The thing is that during Soviet times it was almost pointless to come to this magazine without a recommendation.

– What was the point of opening the “Foreign Literature” magazine?

– It was opened, so that a closed country would have a “liberal display” – we had to pretend being democrats, just the same as all the others. Anyway, Chief Editor was constantly called on a carpet to the Central Committee of the Communist Party of the Soviet Union – the censorship was still working.  

Many issues were dull – for instance, it was absolutely pointless to buy April or November issues, as they were dedicated relevantly to Lenin’s birthday or anniversary of October Revolution.

As the magazine was designed as a liberal display, it was allowed to do many things that other thick magazines, including Tvardovskiy’s “New World”, were not. Translators often pulled the strings to be taken to that job. Many of them were marvelous professionals, but more often, they were accidental people. The same thing concerns the editorial board.


– There is such a belief nowadays, that fiction translator is a dying profession.

– I totally disagree. Indeed, the meaning of the profession has changed in a way. Back in Soviet times, the fiction translator’s profession was much more prestigious, as there were state orders. The system was working like this: an editor contacted a known translator, who would not let down, would do a good translation in time. The translator took the order, took a car or a train and left for his summer cottage to get to work. Author’s sheet (24 pages) would cost 300 rubles then, which is not a small amount. A professional with feeling, wit and punctuation could make two sheets in a month and to earn 600 rubles.

But I must repeat, I am telling about a tried and tester translator. A young specialist could be offered to translate a short sketch, a story. He could also work as a ghost writer. A novice professional, if he was good, could get an invitation to a prestigious Translation Seminar under the Writer’s Association, for instance.

– So, the aim could be reached in the end, even if there was a long way towards it.

– Rather yes than no. Today the situation is different. They still look for good translators, but as in most cases commercial publishing houses publish translations, they rather need speed, than quality. They are often speeding up the translators, even divide the text in parts for several translators.
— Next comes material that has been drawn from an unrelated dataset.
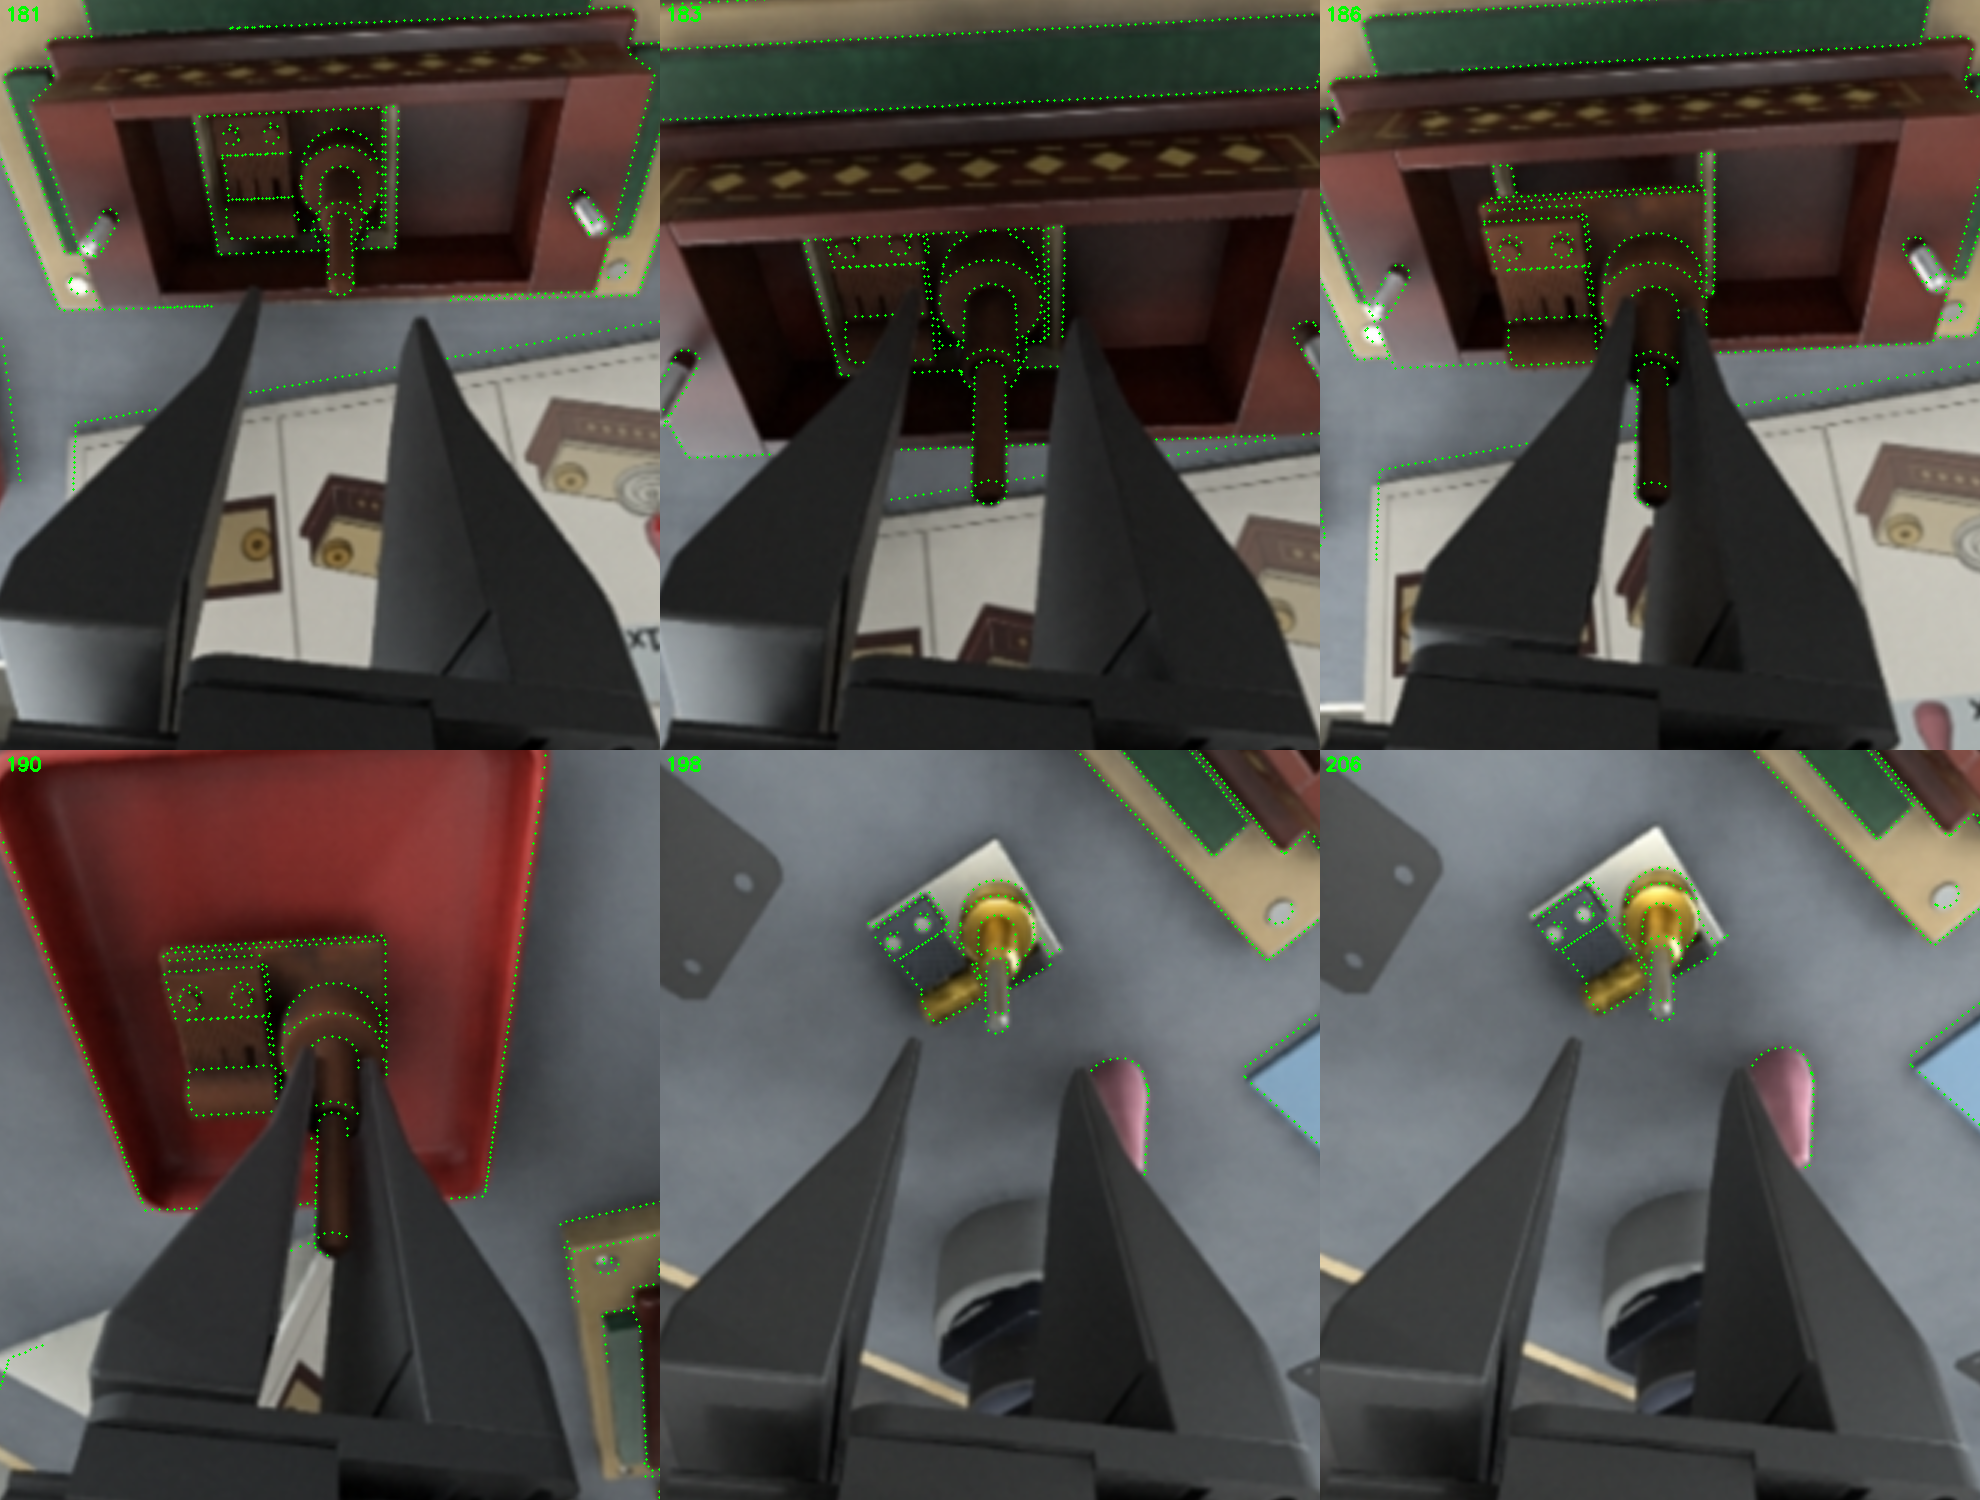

Today, it is almost impossible to earn a living by translating into Russian. But the translator, who does translations from Russian into some other language, earns much more.

– Anyway, what opportunities do you see for the translator’s profession in Russia?

 

– They are not very promising – people read less and less, most people have almost forgotten about reading fiction, the reading audience has shrunk. Mostly, aged people read. All of these facts have their effect – the most popular literature in Russia is mass literature: fantasy, erotics, thrillers, detectives.  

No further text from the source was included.